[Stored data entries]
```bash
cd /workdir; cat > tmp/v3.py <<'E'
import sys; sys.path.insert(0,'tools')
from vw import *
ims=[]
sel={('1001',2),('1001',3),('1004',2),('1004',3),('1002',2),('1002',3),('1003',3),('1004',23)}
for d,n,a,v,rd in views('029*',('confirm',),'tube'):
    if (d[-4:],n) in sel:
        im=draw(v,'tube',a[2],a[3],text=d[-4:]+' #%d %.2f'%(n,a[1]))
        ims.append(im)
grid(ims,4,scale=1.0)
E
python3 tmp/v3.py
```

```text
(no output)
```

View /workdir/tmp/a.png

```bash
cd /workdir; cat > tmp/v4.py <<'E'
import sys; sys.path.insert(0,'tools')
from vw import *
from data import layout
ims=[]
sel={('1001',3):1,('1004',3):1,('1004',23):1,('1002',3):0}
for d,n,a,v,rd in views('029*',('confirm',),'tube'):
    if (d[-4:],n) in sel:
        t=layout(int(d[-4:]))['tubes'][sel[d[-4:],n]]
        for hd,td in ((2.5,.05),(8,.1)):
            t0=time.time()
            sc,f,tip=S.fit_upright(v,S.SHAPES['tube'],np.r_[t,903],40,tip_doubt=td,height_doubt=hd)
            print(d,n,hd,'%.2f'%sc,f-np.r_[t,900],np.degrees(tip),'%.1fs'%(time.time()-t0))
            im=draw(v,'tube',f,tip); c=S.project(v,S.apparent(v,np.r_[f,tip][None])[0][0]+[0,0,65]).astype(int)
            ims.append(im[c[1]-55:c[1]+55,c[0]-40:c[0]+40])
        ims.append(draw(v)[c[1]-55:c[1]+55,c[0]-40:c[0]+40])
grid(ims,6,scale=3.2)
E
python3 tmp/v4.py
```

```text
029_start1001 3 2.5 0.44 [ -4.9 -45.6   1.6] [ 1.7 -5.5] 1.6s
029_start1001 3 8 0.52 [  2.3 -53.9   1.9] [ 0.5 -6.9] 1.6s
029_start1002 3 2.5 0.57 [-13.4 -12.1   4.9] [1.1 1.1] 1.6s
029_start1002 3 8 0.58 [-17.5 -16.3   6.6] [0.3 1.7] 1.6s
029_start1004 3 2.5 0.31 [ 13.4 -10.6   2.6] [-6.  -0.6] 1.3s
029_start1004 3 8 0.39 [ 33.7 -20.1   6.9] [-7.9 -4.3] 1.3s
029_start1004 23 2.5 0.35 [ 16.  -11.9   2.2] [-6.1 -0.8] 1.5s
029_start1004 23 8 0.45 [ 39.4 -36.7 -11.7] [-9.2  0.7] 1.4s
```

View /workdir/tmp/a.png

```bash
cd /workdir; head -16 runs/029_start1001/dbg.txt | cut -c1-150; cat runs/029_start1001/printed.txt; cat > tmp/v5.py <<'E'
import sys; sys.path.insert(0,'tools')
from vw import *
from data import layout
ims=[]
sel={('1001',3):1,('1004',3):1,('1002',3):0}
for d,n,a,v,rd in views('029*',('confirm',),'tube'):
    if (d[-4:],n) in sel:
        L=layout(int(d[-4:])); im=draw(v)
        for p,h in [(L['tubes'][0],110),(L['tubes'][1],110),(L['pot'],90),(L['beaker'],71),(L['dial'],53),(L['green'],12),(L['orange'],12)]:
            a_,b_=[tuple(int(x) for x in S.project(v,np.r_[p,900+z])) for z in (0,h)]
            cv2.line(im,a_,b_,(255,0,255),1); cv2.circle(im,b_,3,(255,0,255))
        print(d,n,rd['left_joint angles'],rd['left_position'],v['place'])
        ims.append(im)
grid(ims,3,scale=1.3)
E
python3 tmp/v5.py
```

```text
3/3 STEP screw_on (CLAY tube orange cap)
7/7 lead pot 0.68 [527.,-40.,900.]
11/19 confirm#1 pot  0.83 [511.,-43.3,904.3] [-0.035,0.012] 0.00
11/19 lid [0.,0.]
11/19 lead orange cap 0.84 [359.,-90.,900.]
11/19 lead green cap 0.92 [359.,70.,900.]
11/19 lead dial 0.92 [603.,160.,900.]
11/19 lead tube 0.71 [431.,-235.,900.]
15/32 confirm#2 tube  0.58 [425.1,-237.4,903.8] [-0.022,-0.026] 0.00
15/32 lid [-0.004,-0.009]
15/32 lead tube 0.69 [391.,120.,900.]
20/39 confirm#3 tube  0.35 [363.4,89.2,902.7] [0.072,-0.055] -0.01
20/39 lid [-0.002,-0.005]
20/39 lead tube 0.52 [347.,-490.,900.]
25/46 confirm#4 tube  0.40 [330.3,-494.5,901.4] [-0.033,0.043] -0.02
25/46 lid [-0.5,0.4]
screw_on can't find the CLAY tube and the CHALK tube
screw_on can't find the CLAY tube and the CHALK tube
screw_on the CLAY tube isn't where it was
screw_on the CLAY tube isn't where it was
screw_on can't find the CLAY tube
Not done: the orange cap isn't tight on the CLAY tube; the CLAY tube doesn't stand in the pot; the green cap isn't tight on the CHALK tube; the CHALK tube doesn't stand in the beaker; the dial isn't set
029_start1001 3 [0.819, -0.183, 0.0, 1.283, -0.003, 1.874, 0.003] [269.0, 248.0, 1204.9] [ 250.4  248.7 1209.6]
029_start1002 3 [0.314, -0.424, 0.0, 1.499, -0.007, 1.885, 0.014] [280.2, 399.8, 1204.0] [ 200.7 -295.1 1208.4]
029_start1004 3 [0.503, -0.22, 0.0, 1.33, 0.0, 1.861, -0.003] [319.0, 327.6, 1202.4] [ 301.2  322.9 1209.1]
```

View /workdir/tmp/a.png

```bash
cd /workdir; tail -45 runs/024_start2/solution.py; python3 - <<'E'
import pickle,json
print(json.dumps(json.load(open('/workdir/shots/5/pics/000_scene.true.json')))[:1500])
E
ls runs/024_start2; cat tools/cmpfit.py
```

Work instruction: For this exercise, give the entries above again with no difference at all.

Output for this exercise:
```bash
cd /workdir; cat > tmp/v3.py <<'E'
import sys; sys.path.insert(0,'tools')
from vw import *
ims=[]
sel={('1001',2),('1001',3),('1004',2),('1004',3),('1002',2),('1002',3),('1003',3),('1004',23)}
for d,n,a,v,rd in views('029*',('confirm',),'tube'):
    if (d[-4:],n) in sel:
        im=draw(v,'tube',a[2],a[3],text=d[-4:]+' #%d %.2f'%(n,a[1]))
        ims.append(im)
grid(ims,4,scale=1.0)
E
python3 tmp/v3.py
```

```text
(no output)
```

View /workdir/tmp/a.png

```bash
cd /workdir; cat > tmp/v4.py <<'E'
import sys; sys.path.insert(0,'tools')
from vw import *
from data import layout
ims=[]
sel={('1001',3):1,('1004',3):1,('1004',23):1,('1002',3):0}
for d,n,a,v,rd in views('029*',('confirm',),'tube'):
    if (d[-4:],n) in sel:
        t=layout(int(d[-4:]))['tubes'][sel[d[-4:],n]]
        for hd,td in ((2.5,.05),(8,.1)):
            t0=time.time()
            sc,f,tip=S.fit_upright(v,S.SHAPES['tube'],np.r_[t,903],40,tip_doubt=td,height_doubt=hd)
            print(d,n,hd,'%.2f'%sc,f-np.r_[t,900],np.degrees(tip),'%.1fs'%(time.time()-t0))
            im=draw(v,'tube',f,tip); c=S.project(v,S.apparent(v,np.r_[f,tip][None])[0][0]+[0,0,65]).astype(int)
            ims.append(im[c[1]-55:c[1]+55,c[0]-40:c[0]+40])
        ims.append(draw(v)[c[1]-55:c[1]+55,c[0]-40:c[0]+40])
grid(ims,6,scale=3.2)
E
python3 tmp/v4.py
```

```text
029_start1001 3 2.5 0.44 [ -4.9 -45.6   1.6] [ 1.7 -5.5] 1.6s
029_start1001 3 8 0.52 [  2.3 -53.9   1.9] [ 0.5 -6.9] 1.6s
029_start1002 3 2.5 0.57 [-13.4 -12.1   4.9] [1.1 1.1] 1.6s
029_start1002 3 8 0.58 [-17.5 -16.3   6.6] [0.3 1.7] 1.6s
029_start1004 3 2.5 0.31 [ 13.4 -10.6   2.6] [-6.  -0.6] 1.3s
029_start1004 3 8 0.39 [ 33.7 -20.1   6.9] [-7.9 -4.3] 1.3s
029_start1004 23 2.5 0.35 [ 16.  -11.9   2.2] [-6.1 -0.8] 1.5s
029_start1004 23 8 0.45 [ 39.4 -36.7 -11.7] [-9.2  0.7] 1.4s
```

View /workdir/tmp/a.png

```bash
cd /workdir; head -16 runs/029_start1001/dbg.txt | cut -c1-150; cat runs/029_start1001/printed.txt; cat > tmp/v5.py <<'E'
import sys; sys.path.insert(0,'tools')
from vw import *
from data import layout
ims=[]
sel={('1001',3):1,('1004',3):1,('1002',3):0}
for d,n,a,v,rd in views('029*',('confirm',),'tube'):
    if (d[-4:],n) in sel:
        L=layout(int(d[-4:])); im=draw(v)
        for p,h in [(L['tubes'][0],110),(L['tubes'][1],110),(L['pot'],90),(L['beaker'],71),(L['dial'],53),(L['green'],12),(L['orange'],12)]:
            a_,b_=[tuple(int(x) for x in S.project(v,np.r_[p,900+z])) for z in (0,h)]
            cv2.line(im,a_,b_,(255,0,255),1); cv2.circle(im,b_,3,(255,0,255))
        print(d,n,rd['left_joint angles'],rd['left_position'],v['place'])
        ims.append(im)
grid(ims,3,scale=1.3)
E
python3 tmp/v5.py
```

```text
3/3 STEP screw_on (CLAY tube orange cap)
7/7 lead pot 0.68 [527.,-40.,900.]
11/19 confirm#1 pot  0.83 [511.,-43.3,904.3] [-0.035,0.012] 0.00
11/19 lid [0.,0.]
11/19 lead orange cap 0.84 [359.,-90.,900.]
11/19 lead green cap 0.92 [359.,70.,900.]
11/19 lead dial 0.92 [603.,160.,900.]
11/19 lead tube 0.71 [431.,-235.,900.]
15/32 confirm#2 tube  0.58 [425.1,-237.4,903.8] [-0.022,-0.026] 0.00
15/32 lid [-0.004,-0.009]
15/32 lead tube 0.69 [391.,120.,900.]
20/39 confirm#3 tube  0.35 [363.4,89.2,902.7] [0.072,-0.055] -0.01
20/39 lid [-0.002,-0.005]
20/39 lead tube 0.52 [347.,-490.,900.]
25/46 confirm#4 tube  0.40 [330.3,-494.5,901.4] [-0.033,0.043] -0.02
25/46 lid [-0.5,0.4]
screw_on can't find the CLAY tube and the CHALK tube
screw_on can't find the CLAY tube and the CHALK tube
screw_on the CLAY tube isn't where it was
screw_on the CLAY tube isn't where it was
screw_on can't find the CLAY tube
Not done: the orange cap isn't tight on the CLAY tube; the CLAY tube doesn't stand in the pot; the green cap isn't tight on the CHALK tube; the CHALK tube doesn't stand in the beaker; the dial isn't set
029_start1001 3 [0.819, -0.183, 0.0, 1.283, -0.003, 1.874, 0.003] [269.0, 248.0, 1204.9] [ 250.4  248.7 1209.6]
029_start1002 3 [0.314, -0.424, 0.0, 1.499, -0.007, 1.885, 0.014] [280.2, 399.8, 1204.0] [ 200.7 -295.1 1208.4]
029_start1004 3 [0.503, -0.22, 0.0, 1.33, 0.0, 1.861, -0.003] [319.0, 327.6, 1202.4] [ 301.2  322.9 1209.1]
```

View /workdir/tmp/a.png

```bash
cd /workdir; tail -45 runs/024_start2/solution.py; python3 - <<'E'
import pickle,json
print(json.dumps(json.load(open('/workdir/shots/5/pics/000_scene.true.json')))[:1500])
E
ls runs/024_start2; cat tools/cmpfit.py
```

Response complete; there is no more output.